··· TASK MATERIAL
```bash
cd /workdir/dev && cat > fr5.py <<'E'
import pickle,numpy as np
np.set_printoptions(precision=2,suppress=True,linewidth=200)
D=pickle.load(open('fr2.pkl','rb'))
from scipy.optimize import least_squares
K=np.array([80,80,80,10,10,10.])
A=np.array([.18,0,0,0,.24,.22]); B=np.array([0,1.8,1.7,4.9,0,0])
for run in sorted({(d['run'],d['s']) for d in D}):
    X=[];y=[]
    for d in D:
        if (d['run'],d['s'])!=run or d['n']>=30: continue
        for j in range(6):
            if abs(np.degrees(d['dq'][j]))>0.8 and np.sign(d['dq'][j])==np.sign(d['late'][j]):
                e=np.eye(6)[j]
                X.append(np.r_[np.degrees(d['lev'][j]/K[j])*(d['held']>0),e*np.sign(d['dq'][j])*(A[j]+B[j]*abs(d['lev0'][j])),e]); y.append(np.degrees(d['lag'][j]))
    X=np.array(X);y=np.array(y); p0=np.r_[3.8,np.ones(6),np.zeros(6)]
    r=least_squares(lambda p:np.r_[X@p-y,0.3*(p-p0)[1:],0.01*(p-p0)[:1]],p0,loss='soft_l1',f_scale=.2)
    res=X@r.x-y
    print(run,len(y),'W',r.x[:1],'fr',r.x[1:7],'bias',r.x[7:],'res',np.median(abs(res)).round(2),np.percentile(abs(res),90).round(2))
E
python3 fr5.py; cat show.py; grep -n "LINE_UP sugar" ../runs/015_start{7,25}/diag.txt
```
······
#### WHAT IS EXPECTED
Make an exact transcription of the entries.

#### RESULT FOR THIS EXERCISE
```bash
cd /workdir/dev && cat > fr5.py <<'E'
import pickle,numpy as np
np.set_printoptions(precision=2,suppress=True,linewidth=200)
D=pickle.load(open('fr2.pkl','rb'))
from scipy.optimize import least_squares
K=np.array([80,80,80,10,10,10.])
A=np.array([.18,0,0,0,.24,.22]); B=np.array([0,1.8,1.7,4.9,0,0])
for run in sorted({(d['run'],d['s']) for d in D}):
    X=[];y=[]
    for d in D:
        if (d['run'],d['s'])!=run or d['n']>=30: continue
        for j in range(6):
            if abs(np.degrees(d['dq'][j]))>0.8 and np.sign(d['dq'][j])==np.sign(d['late'][j]):
                e=np.eye(6)[j]
                X.append(np.r_[np.degrees(d['lev'][j]/K[j])*(d['held']>0),e*np.sign(d['dq'][j])*(A[j]+B[j]*abs(d['lev0'][j])),e]); y.append(np.degrees(d['lag'][j]))
    X=np.array(X);y=np.array(y); p0=np.r_[3.8,np.ones(6),np.zeros(6)]
    r=least_squares(lambda p:np.r_[X@p-y,0.3*(p-p0)[1:],0.01*(p-p0)[:1]],p0,loss='soft_l1',f_scale=.2)
    res=X@r.x-y
    print(run,len(y),'W',r.x[:1],'fr',r.x[1:7],'bias',r.x[7:],'res',np.median(abs(res)).round(2),np.percentile(abs(res),90).round(2))
E
python3 fr5.py; cat show.py; grep -n "LINE_UP sugar" ../runs/015_start{7,25}/diag.txt
```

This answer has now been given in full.